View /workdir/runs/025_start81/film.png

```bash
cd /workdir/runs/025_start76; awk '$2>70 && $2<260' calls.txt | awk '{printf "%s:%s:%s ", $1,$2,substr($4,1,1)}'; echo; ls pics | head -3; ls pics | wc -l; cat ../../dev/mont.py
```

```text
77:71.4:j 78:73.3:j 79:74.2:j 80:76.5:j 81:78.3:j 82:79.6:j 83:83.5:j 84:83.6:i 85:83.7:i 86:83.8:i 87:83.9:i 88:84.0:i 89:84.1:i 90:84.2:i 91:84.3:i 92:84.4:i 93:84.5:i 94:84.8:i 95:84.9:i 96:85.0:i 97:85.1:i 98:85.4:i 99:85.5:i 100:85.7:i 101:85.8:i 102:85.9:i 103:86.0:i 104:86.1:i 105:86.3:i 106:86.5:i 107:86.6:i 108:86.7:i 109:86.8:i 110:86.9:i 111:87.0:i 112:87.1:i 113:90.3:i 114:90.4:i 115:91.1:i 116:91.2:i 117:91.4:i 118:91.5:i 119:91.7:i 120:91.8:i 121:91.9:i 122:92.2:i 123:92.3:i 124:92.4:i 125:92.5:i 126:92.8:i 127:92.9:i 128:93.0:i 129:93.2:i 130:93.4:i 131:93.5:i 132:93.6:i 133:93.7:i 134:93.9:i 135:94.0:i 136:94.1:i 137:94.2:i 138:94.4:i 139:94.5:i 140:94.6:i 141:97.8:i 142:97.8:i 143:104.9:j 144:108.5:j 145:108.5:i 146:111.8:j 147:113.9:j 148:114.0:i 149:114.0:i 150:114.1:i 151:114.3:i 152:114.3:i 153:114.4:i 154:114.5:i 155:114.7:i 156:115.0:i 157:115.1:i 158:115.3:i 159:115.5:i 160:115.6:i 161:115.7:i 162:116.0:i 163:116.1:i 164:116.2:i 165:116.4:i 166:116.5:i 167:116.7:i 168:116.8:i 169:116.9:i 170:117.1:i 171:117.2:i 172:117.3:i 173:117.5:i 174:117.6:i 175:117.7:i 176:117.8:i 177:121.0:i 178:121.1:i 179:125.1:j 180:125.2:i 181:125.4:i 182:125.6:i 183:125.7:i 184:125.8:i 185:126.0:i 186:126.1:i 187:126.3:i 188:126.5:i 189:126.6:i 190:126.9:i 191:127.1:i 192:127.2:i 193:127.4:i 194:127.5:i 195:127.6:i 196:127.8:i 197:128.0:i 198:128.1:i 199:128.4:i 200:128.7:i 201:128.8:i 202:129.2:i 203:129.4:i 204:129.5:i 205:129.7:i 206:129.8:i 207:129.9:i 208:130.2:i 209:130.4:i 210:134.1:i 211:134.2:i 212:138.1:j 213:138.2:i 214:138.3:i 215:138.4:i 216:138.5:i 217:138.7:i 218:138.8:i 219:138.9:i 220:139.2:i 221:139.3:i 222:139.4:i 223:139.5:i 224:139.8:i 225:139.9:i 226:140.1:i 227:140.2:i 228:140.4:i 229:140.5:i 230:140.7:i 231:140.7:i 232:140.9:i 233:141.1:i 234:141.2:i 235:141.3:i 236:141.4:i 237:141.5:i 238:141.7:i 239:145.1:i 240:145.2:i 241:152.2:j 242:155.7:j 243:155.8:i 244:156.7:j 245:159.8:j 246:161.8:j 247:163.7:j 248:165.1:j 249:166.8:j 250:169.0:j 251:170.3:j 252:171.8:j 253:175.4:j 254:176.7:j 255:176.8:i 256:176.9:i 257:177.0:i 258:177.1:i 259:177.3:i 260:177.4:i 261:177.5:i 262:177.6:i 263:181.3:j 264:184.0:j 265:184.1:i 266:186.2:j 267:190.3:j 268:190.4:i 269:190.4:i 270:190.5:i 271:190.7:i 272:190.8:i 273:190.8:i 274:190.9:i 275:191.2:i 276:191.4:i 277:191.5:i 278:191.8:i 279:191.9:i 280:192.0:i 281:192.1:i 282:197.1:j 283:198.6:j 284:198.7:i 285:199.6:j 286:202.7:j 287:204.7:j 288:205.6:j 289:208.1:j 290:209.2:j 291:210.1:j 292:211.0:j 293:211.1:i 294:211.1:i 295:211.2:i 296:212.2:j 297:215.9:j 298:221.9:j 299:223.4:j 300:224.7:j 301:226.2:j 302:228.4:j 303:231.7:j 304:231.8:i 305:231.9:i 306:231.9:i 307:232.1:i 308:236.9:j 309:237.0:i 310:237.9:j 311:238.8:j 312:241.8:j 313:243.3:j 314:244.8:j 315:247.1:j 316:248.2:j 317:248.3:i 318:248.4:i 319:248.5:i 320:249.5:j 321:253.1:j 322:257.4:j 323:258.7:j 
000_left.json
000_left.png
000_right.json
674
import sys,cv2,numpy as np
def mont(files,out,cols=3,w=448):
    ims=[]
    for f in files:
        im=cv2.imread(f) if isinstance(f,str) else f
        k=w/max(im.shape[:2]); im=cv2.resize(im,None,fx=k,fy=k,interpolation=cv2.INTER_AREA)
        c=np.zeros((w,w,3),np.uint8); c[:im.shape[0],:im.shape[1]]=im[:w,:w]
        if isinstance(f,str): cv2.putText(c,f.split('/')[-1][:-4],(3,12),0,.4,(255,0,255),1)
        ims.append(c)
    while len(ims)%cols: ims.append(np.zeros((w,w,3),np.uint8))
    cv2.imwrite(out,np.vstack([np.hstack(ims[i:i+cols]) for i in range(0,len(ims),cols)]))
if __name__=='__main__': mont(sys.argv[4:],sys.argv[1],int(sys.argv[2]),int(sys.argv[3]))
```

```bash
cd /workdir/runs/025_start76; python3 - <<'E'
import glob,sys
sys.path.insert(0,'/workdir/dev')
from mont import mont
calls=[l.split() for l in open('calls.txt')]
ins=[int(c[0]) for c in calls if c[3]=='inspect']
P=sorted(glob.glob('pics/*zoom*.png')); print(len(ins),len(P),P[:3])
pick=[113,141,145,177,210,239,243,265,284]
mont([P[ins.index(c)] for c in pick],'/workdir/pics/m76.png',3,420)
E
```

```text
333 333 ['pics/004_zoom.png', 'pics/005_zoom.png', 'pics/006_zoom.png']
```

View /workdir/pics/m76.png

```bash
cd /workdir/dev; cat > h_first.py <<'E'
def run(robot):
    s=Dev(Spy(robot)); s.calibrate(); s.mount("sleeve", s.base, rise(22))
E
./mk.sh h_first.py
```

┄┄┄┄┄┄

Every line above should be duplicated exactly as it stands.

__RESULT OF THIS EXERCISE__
View /workdir/runs/025_start81/film.png

```bash
cd /workdir/runs/025_start76; awk '$2>70 && $2<260' calls.txt | awk '{printf "%s:%s:%s ", $1,$2,substr($4,1,1)}'; echo; ls pics | head -3; ls pics | wc -l; cat ../../dev/mont.py
```

```text
77:71.4:j 78:73.3:j 79:74.2:j 80:76.5:j 81:78.3:j 82:79.6:j 83:83.5:j 84:83.6:i 85:83.7:i 86:83.8:i 87:83.9:i 88:84.0:i 89:84.1:i 90:84.2:i 91:84.3:i 92:84.4:i 93:84.5:i 94:84.8:i 95:84.9:i 96:85.0:i 97:85.1:i 98:85.4:i 99:85.5:i 100:85.7:i 101:85.8:i 102:85.9:i 103:86.0:i 104:86.1:i 105:86.3:i 106:86.5:i 107:86.6:i 108:86.7:i 109:86.8:i 110:86.9:i 111:87.0:i 112:87.1:i 113:90.3:i 114:90.4:i 115:91.1:i 116:91.2:i 117:91.4:i 118:91.5:i 119:91.7:i 120:91.8:i 121:91.9:i 122:92.2:i 123:92.3:i 124:92.4:i 125:92.5:i 126:92.8:i 127:92.9:i 128:93.0:i 129:93.2:i 130:93.4:i 131:93.5:i 132:93.6:i 133:93.7:i 134:93.9:i 135:94.0:i 136:94.1:i 137:94.2:i 138:94.4:i 139:94.5:i 140:94.6:i 141:97.8:i 142:97.8:i 143:104.9:j 144:108.5:j 145:108.5:i 146:111.8:j 147:113.9:j 148:114.0:i 149:114.0:i 150:114.1:i 151:114.3:i 152:114.3:i 153:114.4:i 154:114.5:i 155:114.7:i 156:115.0:i 157:115.1:i 158:115.3:i 159:115.5:i 160:115.6:i 161:115.7:i 162:116.0:i 163:116.1:i 164:116.2:i 165:116.4:i 166:116.5:i 167:116.7:i 168:116.8:i 169:116.9:i 170:117.1:i 171:117.2:i 172:117.3:i 173:117.5:i 174:117.6:i 175:117.7:i 176:117.8:i 177:121.0:i 178:121.1:i 179:125.1:j 180:125.2:i 181:125.4:i 182:125.6:i 183:125.7:i 184:125.8:i 185:126.0:i 186:126.1:i 187:126.3:i 188:126.5:i 189:126.6:i 190:126.9:i 191:127.1:i 192:127.2:i 193:127.4:i 194:127.5:i 195:127.6:i 196:127.8:i 197:128.0:i 198:128.1:i 199:128.4:i 200:128.7:i 201:128.8:i 202:129.2:i 203:129.4:i 204:129.5:i 205:129.7:i 206:129.8:i 207:129.9:i 208:130.2:i 209:130.4:i 210:134.1:i 211:134.2:i 212:138.1:j 213:138.2:i 214:138.3:i 215:138.4:i 216:138.5:i 217:138.7:i 218:138.8:i 219:138.9:i 220:139.2:i 221:139.3:i 222:139.4:i 223:139.5:i 224:139.8:i 225:139.9:i 226:140.1:i 227:140.2:i 228:140.4:i 229:140.5:i 230:140.7:i 231:140.7:i 232:140.9:i 233:141.1:i 234:141.2:i 235:141.3:i 236:141.4:i 237:141.5:i 238:141.7:i 239:145.1:i 240:145.2:i 241:152.2:j 242:155.7:j 243:155.8:i 244:156.7:j 245:159.8:j 246:161.8:j 247:163.7:j 248:165.1:j 249:166.8:j 250:169.0:j 251:170.3:j 252:171.8:j 253:175.4:j 254:176.7:j 255:176.8:i 256:176.9:i 257:177.0:i 258:177.1:i 259:177.3:i 260:177.4:i 261:177.5:i 262:177.6:i 263:181.3:j 264:184.0:j 265:184.1:i 266:186.2:j 267:190.3:j 268:190.4:i 269:190.4:i 270:190.5:i 271:190.7:i 272:190.8:i 273:190.8:i 274:190.9:i 275:191.2:i 276:191.4:i 277:191.5:i 278:191.8:i 279:191.9:i 280:192.0:i 281:192.1:i 282:197.1:j 283:198.6:j 284:198.7:i 285:199.6:j 286:202.7:j 287:204.7:j 288:205.6:j 289:208.1:j 290:209.2:j 291:210.1:j 292:211.0:j 293:211.1:i 294:211.1:i 295:211.2:i 296:212.2:j 297:215.9:j 298:221.9:j 299:223.4:j 300:224.7:j 301:226.2:j 302:228.4:j 303:231.7:j 304:231.8:i 305:231.9:i 306:231.9:i 307:232.1:i 308:236.9:j 309:237.0:i 310:237.9:j 311:238.8:j 312:241.8:j 313:243.3:j 314:244.8:j 315:247.1:j 316:248.2:j 317:248.3:i 318:248.4:i 319:248.5:i 320:249.5:j 321:253.1:j 322:257.4:j 323:258.7:j 
000_left.json
000_left.png
000_right.json
674
import sys,cv2,numpy as np
def mont(files,out,cols=3,w=448):
    ims=[]
    for f in files:
        im=cv2.imread(f) if isinstance(f,str) else f
        k=w/max(im.shape[:2]); im=cv2.resize(im,None,fx=k,fy=k,interpolation=cv2.INTER_AREA)
        c=np.zeros((w,w,3),np.uint8); c[:im.shape[0],:im.shape[1]]=im[:w,:w]
        if isinstance(f,str): cv2.putText(c,f.split('/')[-1][:-4],(3,12),0,.4,(255,0,255),1)
        ims.append(c)
    while len(ims)%cols: ims.append(np.zeros((w,w,3),np.uint8))
    cv2.imwrite(out,np.vstack([np.hstack(ims[i:i+cols]) for i in range(0,len(ims),cols)]))
if __name__=='__main__': mont(sys.argv[4:],sys.argv[1],int(sys.argv[2]),int(sys.argv[3]))
```

```bash
cd /workdir/runs/025_start76; python3 - <<'E'
import glob,sys
sys.path.insert(0,'/workdir/dev')
from mont import mont
calls=[l.split() for l in open('calls.txt')]
ins=[int(c[0]) for c in calls if c[3]=='inspect']
P=sorted(glob.glob('pics/*zoom*.png')); print(len(ins),len(P),P[:3])
pick=[113,141,145,177,210,239,243,265,284]
mont([P[ins.index(c)] for c in pick],'/workdir/pics/m76.png',3,420)
E
```

```text
333 333 ['pics/004_zoom.png', 'pics/005_zoom.png', 'pics/006_zoom.png']
```

View /workdir/pics/m76.png

```bash
cd /workdir/dev; cat > h_first.py <<'E'
def run(robot):
    s=Dev(Spy(robot)); s.calibrate(); s.mount("sleeve", s.base, rise(22))
E
./mk.sh h_first.py
```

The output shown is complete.